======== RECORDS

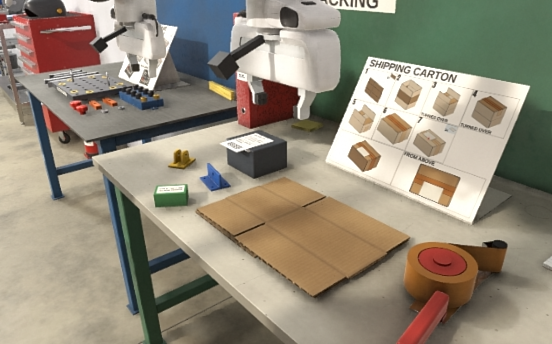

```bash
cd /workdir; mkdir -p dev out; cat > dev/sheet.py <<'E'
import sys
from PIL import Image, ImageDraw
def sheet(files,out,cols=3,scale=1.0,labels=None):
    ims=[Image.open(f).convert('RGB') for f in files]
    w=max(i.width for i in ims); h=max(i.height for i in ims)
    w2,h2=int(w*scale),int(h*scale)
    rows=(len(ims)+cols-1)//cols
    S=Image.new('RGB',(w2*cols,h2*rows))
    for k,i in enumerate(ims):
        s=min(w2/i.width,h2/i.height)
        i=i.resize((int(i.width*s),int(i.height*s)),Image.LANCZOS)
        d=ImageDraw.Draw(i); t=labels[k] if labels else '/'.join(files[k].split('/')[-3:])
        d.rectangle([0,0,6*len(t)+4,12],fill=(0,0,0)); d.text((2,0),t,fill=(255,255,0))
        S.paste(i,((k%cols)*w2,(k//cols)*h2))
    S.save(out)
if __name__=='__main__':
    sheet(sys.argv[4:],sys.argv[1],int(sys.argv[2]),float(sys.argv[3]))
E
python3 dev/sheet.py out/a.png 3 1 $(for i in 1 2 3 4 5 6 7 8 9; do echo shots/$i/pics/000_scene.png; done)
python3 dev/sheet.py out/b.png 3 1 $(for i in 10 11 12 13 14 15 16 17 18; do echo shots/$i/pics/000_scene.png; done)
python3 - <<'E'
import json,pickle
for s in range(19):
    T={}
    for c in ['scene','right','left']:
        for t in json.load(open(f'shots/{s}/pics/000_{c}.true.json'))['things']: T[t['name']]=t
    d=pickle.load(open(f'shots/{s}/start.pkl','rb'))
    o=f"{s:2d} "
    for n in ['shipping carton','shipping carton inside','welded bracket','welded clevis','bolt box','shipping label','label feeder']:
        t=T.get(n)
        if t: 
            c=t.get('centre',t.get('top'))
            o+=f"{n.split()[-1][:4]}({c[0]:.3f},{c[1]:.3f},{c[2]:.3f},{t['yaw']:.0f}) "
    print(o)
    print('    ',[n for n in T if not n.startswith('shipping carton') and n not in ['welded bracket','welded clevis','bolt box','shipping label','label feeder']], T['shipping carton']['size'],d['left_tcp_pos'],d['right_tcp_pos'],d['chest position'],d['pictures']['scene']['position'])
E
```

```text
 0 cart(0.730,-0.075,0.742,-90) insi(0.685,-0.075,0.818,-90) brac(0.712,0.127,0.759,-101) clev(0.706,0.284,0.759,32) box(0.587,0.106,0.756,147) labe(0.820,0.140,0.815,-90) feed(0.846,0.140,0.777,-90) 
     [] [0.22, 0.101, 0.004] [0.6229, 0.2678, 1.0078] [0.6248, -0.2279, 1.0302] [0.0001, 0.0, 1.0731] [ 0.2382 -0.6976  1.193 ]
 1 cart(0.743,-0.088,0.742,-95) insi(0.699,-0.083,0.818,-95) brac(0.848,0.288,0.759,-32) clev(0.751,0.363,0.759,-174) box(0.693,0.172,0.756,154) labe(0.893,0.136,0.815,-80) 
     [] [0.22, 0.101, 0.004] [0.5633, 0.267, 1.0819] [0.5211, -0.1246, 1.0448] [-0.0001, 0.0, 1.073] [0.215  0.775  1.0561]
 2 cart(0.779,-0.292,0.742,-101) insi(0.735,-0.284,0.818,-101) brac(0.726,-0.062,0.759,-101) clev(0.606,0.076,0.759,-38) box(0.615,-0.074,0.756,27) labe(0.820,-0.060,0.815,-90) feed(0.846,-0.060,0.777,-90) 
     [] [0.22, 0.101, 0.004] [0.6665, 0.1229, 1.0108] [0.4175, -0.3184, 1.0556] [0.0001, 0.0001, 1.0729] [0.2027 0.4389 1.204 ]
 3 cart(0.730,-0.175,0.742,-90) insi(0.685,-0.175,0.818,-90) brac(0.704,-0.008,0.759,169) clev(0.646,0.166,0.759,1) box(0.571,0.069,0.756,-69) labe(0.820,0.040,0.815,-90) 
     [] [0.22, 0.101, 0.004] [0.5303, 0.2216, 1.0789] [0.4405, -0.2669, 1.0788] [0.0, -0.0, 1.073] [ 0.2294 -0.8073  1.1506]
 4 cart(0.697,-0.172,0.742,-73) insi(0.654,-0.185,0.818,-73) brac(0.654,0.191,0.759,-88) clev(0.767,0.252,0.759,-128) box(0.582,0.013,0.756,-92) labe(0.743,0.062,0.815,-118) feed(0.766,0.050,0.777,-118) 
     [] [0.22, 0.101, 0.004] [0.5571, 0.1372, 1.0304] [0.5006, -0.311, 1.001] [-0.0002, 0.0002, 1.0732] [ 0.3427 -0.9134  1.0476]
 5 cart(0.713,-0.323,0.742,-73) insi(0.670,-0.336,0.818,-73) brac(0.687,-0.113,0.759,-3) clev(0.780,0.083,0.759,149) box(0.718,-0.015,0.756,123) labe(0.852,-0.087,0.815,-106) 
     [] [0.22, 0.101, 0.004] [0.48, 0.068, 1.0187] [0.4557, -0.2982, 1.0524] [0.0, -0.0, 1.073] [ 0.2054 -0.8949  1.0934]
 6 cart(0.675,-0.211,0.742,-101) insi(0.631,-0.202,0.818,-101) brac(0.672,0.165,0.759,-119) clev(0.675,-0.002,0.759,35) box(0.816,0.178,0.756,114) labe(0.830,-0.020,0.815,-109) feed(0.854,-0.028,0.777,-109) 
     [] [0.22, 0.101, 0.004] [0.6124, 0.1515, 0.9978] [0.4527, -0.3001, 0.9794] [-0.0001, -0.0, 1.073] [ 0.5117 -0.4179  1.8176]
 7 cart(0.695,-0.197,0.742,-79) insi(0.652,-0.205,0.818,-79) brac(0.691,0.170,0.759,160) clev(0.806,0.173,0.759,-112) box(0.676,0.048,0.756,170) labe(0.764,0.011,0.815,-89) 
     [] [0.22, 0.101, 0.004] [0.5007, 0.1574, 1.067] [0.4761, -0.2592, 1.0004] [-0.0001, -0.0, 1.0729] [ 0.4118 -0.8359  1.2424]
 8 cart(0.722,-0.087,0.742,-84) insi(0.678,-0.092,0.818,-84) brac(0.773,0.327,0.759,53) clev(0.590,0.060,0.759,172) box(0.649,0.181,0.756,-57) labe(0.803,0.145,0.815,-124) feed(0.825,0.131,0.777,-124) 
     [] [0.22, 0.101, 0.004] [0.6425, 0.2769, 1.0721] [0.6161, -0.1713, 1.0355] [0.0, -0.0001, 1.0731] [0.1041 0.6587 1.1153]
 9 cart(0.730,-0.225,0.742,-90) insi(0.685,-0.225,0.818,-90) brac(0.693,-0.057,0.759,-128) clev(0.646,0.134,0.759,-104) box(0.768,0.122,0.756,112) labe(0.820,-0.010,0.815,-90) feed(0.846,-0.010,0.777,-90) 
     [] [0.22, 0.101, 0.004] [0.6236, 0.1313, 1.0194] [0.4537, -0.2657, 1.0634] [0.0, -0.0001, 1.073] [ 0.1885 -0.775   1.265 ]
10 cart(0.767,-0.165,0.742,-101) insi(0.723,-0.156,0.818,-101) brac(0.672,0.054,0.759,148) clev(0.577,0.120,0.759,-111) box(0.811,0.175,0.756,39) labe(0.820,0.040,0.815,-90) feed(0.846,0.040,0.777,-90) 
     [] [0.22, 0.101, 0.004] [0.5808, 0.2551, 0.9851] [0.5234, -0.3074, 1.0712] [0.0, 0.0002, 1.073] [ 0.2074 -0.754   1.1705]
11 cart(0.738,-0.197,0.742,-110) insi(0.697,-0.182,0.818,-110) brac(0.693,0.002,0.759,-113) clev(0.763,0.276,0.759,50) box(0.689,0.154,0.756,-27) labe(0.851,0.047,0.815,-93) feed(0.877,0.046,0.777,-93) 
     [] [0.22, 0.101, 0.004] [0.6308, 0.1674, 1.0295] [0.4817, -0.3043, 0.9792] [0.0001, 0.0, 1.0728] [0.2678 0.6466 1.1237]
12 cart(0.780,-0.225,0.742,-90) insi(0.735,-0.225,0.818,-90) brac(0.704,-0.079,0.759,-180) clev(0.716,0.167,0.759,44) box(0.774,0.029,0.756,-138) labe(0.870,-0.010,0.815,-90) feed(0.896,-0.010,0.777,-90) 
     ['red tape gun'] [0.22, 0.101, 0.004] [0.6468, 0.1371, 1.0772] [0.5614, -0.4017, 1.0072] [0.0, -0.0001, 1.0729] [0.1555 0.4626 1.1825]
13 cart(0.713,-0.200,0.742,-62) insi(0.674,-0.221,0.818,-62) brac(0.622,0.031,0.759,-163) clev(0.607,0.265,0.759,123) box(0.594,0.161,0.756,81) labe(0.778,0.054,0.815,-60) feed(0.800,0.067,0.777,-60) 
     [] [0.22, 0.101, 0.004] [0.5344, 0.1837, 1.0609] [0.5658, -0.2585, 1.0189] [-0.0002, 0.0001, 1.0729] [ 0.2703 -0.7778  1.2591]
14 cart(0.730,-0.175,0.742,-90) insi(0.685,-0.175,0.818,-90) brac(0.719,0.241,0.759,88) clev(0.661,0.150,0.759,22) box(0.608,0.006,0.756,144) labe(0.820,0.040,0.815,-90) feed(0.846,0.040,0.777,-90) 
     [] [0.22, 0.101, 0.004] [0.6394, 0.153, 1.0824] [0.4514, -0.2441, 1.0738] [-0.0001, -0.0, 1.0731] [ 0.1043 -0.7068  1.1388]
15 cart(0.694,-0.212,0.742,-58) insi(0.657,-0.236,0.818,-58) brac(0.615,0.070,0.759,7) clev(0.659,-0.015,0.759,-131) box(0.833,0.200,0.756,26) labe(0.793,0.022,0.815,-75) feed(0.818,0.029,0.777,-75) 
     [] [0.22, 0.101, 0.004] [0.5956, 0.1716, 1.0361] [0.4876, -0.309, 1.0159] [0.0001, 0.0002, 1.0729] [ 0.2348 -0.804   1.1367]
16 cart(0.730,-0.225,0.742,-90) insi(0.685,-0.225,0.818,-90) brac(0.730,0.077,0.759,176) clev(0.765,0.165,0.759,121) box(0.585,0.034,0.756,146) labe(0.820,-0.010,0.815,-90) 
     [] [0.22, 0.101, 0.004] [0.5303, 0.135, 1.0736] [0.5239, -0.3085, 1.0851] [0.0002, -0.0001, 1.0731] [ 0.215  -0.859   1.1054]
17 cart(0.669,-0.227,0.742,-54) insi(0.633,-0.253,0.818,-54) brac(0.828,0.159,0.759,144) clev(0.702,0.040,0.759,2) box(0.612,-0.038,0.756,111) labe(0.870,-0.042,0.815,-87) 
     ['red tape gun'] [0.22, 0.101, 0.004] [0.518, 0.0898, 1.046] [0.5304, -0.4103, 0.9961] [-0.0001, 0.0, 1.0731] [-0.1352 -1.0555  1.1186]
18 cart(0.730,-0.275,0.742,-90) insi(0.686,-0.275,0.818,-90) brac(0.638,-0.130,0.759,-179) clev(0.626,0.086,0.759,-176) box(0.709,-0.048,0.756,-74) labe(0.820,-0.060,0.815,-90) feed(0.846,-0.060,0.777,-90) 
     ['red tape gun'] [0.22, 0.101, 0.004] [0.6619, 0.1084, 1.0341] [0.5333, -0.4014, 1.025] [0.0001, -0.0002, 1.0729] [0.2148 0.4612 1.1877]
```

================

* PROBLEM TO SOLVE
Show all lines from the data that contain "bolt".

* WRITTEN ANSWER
    for n in ['shipping carton','shipping carton inside','welded bracket','welded clevis','bolt box','shipping label','label feeder']:
    print('    ',[n for n in T if not n.startswith('shipping carton') and n not in ['welded bracket','welded clevis','bolt box','shipping label','label feeder']], T['shipping carton']['size'],d['left_tcp_pos'],d['right_tcp_pos'],d['chest position'],d['pictures']['scene']['position'])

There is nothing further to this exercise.